Alessandra, se vc não quis nem botar uma foto do 'hômi', cê acha que eu vou falar aqui de toc e outros tiques e taques do RC? Tô fora, hehehe...

Anonymous said...

Não sou chique nem entendo de jazz, e talvez seja por isso que "Detalhes" seja uma das músicas que eu não me canso de ouvir. Na voz de Bethânia então, é maravilhosa.

Anonymous said...

Olá, minha cara. Cheguei até o seu blog pela minha colega blogueira Luly. E fiquei, posso te dizer, estupefato por tantos pontos de semelhança entre nossos blogs: jazz e cultura.
Com certeza voltarei aqui outras vezes, com mais vagar e calma para poder usufruir de tanta coisa boa.
E um grande abraço!
Parabéns...

Alessandra Alves said...

elienai: pois não é, menino?! separaram a gente no nascimento, foi? vou dar um pulo no seu blog, estou com a mesma sensação que você - preciso ir lá com mais calma. merece!

Celinho Boy said...

Alessandra, antes daquele comentário sobre a Soninha e a ação do Ajusp(seria esta a sigla da associação de juízes de SP?) eu já linha esportadicamente teu blog. O conheci por intermédio da Denise Ritta daqui de Pinheiro Machado.
Sinceramente essa é a primeira vez que vejo uma mulher comentar no automoblisimo num esporte onde há uma acapachante supremacia masculina. É muito legal ter mulheres que se adentram num universo dito masculino.

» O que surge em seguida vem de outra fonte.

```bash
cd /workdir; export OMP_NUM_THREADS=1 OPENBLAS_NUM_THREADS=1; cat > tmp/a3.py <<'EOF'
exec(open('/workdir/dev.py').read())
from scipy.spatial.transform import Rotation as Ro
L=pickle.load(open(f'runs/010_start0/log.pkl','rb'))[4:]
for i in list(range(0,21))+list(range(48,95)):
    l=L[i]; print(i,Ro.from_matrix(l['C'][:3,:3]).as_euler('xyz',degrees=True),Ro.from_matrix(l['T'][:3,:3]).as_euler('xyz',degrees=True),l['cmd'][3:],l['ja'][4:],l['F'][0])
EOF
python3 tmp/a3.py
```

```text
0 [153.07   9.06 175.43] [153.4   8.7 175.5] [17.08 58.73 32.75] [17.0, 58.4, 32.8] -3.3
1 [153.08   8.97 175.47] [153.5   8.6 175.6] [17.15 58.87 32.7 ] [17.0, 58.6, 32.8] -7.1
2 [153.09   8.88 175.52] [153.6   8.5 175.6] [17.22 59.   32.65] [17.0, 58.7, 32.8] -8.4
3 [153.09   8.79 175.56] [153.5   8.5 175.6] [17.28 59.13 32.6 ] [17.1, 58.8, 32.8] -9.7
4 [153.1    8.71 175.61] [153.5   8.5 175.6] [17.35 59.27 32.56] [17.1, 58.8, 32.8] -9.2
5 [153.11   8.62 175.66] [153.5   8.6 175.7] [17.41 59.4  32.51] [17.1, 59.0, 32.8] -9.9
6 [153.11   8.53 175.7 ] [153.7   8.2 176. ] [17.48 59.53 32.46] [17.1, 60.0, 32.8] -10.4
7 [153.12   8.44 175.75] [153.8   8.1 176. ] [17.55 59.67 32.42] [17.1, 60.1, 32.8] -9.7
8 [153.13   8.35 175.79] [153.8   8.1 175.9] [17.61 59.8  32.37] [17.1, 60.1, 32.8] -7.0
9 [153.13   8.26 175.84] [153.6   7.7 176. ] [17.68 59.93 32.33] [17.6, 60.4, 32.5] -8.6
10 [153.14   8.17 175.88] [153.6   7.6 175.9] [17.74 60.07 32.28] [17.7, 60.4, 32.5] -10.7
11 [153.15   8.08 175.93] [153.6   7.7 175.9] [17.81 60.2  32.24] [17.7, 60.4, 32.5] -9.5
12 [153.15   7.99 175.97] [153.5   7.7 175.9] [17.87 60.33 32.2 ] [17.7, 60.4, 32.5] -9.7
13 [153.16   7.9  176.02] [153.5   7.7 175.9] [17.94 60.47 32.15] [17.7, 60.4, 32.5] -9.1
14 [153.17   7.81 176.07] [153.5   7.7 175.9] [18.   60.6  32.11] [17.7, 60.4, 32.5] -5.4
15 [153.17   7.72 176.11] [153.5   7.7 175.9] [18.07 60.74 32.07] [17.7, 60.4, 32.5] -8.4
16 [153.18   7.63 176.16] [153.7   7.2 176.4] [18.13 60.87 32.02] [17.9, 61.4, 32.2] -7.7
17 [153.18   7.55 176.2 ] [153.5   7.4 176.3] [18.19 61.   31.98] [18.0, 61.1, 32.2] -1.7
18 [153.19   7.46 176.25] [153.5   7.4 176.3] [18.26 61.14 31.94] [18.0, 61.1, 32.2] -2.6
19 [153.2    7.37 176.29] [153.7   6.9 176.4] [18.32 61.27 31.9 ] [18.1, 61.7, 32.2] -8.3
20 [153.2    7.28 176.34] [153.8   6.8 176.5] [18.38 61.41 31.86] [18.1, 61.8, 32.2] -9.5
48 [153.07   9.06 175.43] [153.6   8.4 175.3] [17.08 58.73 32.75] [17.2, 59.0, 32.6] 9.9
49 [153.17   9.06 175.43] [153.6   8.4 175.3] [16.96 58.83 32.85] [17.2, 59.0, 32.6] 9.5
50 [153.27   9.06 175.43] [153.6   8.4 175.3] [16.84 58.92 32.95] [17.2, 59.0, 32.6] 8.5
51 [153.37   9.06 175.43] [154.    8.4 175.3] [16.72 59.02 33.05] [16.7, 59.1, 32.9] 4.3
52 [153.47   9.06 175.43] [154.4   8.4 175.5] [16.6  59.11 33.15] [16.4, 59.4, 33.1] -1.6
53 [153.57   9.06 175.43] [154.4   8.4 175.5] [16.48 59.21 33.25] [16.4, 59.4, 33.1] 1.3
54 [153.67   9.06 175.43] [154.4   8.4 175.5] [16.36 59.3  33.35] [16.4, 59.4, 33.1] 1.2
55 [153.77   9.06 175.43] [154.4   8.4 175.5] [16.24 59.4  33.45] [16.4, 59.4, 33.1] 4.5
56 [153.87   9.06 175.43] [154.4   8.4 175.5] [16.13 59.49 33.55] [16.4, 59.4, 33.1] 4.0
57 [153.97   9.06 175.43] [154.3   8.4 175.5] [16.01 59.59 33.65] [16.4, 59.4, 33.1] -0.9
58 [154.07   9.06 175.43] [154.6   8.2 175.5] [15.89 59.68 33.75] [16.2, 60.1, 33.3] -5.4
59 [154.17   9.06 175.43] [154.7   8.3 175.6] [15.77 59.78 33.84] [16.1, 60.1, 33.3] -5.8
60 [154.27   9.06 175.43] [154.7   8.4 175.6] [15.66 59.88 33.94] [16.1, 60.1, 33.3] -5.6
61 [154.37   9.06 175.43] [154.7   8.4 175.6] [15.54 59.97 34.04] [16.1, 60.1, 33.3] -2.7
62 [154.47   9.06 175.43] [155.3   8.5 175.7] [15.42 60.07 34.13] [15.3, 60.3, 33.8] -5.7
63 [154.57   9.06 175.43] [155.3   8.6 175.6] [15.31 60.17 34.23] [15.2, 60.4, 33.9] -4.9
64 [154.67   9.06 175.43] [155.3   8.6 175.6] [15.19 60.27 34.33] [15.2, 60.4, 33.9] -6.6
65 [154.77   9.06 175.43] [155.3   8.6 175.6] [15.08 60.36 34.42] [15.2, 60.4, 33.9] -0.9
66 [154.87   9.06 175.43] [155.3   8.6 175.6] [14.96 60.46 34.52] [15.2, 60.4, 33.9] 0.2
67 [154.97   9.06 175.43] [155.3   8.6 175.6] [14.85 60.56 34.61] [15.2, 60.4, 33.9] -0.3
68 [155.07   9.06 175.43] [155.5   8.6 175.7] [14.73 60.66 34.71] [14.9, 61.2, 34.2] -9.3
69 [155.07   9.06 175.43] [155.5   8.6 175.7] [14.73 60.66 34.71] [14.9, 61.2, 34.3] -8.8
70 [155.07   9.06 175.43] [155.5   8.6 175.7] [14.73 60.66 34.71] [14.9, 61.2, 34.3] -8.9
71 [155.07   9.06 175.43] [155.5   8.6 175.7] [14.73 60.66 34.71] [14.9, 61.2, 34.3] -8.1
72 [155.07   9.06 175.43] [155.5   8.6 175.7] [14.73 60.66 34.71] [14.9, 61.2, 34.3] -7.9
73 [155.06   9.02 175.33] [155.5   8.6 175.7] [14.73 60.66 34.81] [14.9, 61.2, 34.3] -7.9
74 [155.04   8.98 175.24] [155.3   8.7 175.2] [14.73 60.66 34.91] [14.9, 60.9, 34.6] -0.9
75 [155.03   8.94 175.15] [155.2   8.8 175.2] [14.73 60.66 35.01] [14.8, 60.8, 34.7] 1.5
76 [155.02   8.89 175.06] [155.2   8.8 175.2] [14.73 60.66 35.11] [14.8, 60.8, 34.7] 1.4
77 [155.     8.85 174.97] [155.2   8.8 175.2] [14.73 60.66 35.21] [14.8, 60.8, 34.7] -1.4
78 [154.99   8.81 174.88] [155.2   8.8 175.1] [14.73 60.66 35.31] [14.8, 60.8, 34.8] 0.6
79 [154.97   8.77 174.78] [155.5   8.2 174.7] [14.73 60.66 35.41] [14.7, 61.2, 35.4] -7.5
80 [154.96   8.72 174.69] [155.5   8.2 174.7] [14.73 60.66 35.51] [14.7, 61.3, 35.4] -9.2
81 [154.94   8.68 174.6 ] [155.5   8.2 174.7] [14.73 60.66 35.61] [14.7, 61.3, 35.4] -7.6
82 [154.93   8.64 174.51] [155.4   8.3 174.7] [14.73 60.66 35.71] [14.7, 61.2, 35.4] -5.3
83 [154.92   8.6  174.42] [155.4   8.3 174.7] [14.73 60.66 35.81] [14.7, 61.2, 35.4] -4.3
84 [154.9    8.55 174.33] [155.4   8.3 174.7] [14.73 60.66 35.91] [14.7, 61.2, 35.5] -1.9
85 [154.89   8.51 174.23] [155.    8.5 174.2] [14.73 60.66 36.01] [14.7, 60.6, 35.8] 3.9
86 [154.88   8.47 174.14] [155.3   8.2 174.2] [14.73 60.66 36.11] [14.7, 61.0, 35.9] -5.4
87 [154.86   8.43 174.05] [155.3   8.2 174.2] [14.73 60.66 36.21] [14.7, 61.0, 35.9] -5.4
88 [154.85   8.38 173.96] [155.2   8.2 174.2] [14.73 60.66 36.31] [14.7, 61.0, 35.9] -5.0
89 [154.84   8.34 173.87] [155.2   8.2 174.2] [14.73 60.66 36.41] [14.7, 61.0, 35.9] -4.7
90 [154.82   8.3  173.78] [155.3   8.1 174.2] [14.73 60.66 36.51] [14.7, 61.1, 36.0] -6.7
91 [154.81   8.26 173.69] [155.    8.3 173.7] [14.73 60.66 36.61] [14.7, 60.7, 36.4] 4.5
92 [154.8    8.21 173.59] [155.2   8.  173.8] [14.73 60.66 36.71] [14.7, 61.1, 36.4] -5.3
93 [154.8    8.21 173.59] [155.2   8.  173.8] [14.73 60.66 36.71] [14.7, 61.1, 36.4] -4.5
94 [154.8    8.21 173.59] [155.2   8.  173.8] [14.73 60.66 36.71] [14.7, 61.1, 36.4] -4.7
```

Sobre teu post, essa história de se cobrar direitos da obra artísitica teria começado na Europa, sobretudo depois quem um cara, que não me lembro o nome, ficou indignado ao saber que Mozart morreu na miséria.
Foste bem com este post sobre o fato da arte falar dum mesmo tipo de tema, etc e tal. O que torna uma música bem aceita talvez seja o fato da pessoa colocar bem as palavras e coisas certas no momento certo. Não adianta falar de amor(e isso que a música que a gente ouve nas rádios está tomado deste tema) se não sabes se expressar bem(tipo morango do nordeste).
Eu as vezes fico pensando até onde vai a nossa criatividade nas artes. Tenho impressão(se não for exagero) que tal criatividade esteja se esgotando.
Sobre a foto do RC, vai lá, põe uma dele do tempo da jovem guarda, he, he.
Beijos alessandra e tudo de bom pra ti

Márcia W. said...

OiAlessandra,
obrigadíssima pelo smack transatlântico que chegou forte e doce. E essa história do RC, hein? Jogou no lixo o ditado que diz que quem foi rei nunca perde a majestade. Tô passada à ferro e vou começar meu girl-coytt já!